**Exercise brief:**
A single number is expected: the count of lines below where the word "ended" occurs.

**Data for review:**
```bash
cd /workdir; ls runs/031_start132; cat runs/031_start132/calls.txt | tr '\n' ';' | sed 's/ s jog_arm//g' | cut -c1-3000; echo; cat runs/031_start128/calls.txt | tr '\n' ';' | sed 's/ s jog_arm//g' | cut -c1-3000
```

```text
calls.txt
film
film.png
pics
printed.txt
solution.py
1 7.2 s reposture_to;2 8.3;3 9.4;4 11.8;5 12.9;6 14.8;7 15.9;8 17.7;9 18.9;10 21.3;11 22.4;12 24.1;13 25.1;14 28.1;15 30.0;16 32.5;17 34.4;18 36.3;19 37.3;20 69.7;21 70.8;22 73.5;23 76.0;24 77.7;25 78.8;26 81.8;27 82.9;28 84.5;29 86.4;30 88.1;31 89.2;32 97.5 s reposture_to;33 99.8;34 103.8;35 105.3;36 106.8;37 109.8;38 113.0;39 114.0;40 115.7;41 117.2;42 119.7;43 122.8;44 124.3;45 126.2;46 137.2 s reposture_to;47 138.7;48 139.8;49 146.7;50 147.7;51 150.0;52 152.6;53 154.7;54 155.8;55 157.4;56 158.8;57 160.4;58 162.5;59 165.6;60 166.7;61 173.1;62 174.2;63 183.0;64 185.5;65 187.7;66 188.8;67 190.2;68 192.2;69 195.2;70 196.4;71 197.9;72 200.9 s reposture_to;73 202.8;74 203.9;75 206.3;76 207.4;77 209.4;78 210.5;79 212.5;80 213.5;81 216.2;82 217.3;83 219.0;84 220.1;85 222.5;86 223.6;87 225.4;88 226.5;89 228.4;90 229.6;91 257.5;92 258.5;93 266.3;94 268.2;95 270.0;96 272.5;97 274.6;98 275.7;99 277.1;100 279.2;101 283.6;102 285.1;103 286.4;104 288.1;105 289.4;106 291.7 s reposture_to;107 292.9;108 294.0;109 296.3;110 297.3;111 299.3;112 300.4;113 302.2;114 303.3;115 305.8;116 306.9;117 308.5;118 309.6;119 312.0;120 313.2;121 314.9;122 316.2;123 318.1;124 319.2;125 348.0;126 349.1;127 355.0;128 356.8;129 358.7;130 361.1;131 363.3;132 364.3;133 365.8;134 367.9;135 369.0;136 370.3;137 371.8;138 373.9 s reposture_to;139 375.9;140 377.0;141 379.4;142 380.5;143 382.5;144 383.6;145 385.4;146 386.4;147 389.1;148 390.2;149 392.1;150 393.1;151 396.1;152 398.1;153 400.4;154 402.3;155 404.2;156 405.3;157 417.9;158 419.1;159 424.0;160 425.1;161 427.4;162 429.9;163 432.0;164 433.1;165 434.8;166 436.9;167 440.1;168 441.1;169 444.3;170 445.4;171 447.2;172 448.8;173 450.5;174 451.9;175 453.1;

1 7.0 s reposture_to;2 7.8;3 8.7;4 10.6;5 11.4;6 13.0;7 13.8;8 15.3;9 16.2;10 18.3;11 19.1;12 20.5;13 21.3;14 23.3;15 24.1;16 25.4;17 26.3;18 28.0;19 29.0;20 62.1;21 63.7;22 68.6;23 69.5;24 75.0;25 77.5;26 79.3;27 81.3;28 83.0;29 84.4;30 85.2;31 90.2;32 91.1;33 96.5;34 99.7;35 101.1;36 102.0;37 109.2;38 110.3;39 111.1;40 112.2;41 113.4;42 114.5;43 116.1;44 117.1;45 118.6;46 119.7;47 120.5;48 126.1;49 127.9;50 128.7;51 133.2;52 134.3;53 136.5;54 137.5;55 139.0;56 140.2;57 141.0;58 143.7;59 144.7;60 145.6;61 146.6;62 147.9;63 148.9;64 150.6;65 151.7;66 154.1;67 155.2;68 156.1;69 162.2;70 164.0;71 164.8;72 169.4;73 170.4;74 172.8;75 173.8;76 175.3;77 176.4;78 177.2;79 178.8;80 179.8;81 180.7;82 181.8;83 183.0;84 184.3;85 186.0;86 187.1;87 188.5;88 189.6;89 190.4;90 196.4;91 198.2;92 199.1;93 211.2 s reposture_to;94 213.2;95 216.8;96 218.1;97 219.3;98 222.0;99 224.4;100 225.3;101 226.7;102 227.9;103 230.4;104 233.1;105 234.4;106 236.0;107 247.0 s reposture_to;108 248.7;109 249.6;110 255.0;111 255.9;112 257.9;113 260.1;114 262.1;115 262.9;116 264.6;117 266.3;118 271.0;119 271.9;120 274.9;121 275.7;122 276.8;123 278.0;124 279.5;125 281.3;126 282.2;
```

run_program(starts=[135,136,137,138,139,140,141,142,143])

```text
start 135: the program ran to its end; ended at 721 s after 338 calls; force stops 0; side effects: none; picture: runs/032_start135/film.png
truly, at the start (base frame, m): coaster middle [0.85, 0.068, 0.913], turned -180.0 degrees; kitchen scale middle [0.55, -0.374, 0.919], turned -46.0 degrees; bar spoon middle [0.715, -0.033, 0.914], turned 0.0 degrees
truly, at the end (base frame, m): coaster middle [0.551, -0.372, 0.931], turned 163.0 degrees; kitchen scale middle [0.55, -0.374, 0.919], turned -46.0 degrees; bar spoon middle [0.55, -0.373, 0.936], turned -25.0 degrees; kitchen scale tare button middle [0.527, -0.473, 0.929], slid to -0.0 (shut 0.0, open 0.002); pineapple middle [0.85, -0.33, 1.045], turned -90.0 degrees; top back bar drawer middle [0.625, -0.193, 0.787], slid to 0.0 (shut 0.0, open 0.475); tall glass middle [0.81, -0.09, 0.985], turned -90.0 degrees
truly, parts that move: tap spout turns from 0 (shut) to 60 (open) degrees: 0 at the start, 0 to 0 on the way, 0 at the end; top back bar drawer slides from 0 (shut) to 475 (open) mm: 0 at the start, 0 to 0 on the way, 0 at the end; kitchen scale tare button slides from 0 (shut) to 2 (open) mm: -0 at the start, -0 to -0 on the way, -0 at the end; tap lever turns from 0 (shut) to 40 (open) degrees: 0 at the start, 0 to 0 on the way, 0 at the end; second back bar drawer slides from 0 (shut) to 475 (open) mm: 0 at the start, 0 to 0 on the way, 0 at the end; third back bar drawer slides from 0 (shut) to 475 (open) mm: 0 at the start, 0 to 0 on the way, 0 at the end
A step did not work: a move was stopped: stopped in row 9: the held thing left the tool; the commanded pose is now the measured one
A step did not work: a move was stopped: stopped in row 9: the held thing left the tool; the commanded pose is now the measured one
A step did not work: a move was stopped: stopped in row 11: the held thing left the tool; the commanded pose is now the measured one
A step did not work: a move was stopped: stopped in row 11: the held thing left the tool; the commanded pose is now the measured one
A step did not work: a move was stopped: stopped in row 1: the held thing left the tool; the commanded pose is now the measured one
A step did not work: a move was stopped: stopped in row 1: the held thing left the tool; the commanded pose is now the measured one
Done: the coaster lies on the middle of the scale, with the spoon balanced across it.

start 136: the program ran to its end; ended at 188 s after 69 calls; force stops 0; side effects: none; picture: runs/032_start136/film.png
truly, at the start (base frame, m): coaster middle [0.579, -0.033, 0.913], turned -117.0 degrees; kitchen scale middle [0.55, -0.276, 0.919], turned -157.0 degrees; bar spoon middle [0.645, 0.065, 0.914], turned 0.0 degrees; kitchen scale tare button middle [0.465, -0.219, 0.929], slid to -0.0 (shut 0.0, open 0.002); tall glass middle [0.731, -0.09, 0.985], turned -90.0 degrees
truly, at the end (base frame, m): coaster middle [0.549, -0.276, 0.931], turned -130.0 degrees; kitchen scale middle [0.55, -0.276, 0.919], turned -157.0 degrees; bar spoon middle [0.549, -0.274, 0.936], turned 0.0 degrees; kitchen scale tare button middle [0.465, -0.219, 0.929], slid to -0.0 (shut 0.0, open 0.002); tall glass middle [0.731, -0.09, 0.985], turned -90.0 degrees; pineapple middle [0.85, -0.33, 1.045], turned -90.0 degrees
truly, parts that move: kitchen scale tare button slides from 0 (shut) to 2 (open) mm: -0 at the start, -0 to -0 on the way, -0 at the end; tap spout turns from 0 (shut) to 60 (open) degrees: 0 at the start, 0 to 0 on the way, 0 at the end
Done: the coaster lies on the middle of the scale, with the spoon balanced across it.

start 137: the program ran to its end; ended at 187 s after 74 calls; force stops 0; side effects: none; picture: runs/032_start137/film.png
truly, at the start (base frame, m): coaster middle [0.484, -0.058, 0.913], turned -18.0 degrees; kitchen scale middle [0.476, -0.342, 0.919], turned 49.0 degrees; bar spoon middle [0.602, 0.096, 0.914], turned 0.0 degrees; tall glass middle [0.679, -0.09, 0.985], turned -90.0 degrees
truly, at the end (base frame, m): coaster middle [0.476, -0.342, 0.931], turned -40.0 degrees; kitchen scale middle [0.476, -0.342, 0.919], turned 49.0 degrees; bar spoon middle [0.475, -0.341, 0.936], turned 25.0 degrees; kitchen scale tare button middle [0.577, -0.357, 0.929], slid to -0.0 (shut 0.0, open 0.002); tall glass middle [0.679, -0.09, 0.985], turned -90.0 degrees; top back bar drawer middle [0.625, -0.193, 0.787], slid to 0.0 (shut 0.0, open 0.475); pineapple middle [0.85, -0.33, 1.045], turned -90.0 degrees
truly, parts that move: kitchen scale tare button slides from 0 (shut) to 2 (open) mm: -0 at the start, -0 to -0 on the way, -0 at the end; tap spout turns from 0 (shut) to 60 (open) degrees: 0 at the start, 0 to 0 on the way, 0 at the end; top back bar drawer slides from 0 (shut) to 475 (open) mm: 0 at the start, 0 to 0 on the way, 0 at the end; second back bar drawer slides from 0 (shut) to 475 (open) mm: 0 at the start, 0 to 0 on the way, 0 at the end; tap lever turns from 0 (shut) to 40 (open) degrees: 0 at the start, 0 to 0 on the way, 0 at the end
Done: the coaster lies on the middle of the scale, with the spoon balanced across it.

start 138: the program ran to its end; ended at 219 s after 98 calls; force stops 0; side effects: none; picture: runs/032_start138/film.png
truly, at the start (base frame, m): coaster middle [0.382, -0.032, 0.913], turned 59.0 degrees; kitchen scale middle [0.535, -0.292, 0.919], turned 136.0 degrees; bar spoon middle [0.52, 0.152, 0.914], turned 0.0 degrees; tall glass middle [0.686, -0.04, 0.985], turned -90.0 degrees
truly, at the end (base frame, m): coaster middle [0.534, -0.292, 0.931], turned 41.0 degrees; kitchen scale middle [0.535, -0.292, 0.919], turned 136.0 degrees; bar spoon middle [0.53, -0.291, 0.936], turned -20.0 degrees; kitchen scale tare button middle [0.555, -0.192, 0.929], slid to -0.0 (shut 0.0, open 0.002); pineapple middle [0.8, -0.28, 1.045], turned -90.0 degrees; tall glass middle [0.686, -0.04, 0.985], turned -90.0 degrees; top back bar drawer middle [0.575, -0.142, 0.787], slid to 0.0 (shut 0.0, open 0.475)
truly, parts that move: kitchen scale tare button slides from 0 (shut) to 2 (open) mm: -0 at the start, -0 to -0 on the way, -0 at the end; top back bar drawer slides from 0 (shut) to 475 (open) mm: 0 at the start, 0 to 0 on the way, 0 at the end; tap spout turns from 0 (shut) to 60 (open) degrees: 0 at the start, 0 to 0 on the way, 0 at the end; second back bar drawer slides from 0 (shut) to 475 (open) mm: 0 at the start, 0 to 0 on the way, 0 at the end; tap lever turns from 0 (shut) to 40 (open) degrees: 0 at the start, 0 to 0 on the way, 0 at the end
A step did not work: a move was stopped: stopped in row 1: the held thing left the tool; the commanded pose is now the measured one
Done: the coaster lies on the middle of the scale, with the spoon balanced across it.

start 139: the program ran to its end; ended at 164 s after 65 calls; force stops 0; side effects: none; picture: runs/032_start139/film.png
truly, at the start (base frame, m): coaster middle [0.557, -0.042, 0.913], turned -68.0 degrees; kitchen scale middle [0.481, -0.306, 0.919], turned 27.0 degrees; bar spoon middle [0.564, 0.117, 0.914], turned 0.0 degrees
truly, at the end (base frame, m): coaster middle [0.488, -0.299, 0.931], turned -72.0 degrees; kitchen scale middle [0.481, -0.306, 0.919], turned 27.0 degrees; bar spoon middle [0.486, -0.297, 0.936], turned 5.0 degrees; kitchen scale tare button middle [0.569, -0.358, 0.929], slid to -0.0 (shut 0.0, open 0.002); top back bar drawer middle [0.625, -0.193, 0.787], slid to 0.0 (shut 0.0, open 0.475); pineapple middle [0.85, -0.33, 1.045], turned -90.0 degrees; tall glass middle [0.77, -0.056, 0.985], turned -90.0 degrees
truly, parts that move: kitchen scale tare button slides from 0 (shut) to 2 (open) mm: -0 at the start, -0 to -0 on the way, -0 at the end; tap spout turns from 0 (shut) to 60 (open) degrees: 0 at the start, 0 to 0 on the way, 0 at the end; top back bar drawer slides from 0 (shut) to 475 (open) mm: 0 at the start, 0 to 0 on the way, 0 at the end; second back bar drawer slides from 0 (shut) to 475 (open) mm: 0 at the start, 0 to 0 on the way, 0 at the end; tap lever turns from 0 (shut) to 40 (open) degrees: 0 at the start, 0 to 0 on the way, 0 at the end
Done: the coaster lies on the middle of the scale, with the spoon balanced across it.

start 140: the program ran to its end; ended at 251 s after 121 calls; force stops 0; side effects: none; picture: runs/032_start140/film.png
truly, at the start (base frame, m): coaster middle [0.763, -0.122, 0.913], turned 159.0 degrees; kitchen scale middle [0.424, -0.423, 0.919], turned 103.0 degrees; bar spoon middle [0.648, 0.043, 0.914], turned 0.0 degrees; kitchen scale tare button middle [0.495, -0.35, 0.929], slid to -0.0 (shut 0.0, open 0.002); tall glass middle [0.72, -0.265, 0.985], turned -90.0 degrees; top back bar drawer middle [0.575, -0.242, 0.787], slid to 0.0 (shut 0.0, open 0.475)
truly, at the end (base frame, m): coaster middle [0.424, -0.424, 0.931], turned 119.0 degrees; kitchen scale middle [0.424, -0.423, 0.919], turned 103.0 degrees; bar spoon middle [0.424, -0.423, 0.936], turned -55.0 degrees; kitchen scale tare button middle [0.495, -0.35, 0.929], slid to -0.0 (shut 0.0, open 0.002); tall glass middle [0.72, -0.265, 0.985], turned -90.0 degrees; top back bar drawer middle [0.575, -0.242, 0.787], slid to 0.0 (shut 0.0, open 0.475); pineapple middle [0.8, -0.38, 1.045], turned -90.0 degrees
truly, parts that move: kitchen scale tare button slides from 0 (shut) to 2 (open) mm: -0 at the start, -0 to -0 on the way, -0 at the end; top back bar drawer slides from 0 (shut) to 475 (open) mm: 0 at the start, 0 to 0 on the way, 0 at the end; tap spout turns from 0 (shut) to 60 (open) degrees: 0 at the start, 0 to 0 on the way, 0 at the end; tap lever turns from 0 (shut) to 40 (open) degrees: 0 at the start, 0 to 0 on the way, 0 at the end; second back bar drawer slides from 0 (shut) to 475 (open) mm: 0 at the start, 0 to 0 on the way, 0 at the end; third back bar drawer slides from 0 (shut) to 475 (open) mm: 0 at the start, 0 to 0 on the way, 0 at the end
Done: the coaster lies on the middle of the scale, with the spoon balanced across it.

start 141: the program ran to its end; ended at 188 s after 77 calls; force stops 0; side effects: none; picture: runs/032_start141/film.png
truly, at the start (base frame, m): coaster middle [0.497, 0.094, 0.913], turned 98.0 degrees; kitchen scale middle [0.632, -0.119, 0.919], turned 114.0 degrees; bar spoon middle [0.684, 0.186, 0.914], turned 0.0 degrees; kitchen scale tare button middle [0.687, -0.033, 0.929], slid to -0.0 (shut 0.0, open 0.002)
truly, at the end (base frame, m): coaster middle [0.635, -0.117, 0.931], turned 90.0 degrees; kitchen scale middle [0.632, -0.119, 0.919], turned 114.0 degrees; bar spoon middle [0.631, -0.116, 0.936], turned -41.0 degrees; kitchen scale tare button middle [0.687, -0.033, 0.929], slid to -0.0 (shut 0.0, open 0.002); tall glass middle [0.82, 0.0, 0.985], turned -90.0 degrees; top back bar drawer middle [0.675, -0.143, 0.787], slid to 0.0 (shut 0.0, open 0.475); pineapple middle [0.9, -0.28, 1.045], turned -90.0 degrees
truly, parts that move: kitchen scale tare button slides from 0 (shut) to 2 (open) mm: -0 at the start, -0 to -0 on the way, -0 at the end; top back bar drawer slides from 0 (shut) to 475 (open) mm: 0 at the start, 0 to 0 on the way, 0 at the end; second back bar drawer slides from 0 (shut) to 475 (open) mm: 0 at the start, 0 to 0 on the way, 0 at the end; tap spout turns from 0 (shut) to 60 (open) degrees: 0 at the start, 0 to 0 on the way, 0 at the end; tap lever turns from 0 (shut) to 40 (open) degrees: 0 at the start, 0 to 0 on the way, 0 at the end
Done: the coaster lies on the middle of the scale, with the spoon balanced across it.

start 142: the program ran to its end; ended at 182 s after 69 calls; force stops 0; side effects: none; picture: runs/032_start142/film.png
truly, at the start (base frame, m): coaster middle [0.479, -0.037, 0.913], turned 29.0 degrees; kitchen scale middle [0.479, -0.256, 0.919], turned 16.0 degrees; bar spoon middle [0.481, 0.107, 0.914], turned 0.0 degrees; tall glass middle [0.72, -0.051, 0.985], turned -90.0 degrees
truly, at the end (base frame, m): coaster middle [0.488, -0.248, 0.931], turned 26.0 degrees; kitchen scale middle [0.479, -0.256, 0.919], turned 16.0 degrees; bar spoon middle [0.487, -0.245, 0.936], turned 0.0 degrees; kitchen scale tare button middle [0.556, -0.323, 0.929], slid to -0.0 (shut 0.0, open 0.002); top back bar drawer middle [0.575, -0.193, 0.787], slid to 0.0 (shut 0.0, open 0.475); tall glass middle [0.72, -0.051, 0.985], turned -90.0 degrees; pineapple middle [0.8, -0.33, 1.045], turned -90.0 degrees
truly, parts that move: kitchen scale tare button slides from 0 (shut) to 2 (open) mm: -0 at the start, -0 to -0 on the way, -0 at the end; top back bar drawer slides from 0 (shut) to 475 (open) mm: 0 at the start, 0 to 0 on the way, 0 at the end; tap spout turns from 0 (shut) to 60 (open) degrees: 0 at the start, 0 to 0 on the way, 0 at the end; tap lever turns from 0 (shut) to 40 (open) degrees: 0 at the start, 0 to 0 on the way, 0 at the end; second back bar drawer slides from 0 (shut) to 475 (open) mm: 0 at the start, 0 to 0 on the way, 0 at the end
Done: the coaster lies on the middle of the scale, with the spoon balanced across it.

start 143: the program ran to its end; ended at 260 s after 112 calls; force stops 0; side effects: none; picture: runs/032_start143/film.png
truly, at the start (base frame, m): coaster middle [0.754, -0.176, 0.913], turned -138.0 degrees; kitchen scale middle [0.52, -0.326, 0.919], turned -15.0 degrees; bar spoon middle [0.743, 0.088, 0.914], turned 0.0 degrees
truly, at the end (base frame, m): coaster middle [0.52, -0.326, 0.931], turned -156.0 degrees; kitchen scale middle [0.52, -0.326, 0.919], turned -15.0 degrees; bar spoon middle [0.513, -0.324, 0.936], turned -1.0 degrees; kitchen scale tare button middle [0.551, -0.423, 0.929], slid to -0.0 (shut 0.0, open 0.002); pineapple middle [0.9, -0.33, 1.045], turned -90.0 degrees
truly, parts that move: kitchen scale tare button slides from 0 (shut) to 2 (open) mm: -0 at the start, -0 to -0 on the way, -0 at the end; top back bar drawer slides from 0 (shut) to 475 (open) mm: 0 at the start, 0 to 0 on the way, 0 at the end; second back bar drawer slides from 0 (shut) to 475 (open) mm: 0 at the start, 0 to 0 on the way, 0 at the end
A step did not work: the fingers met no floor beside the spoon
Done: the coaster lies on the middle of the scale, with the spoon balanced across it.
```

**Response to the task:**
9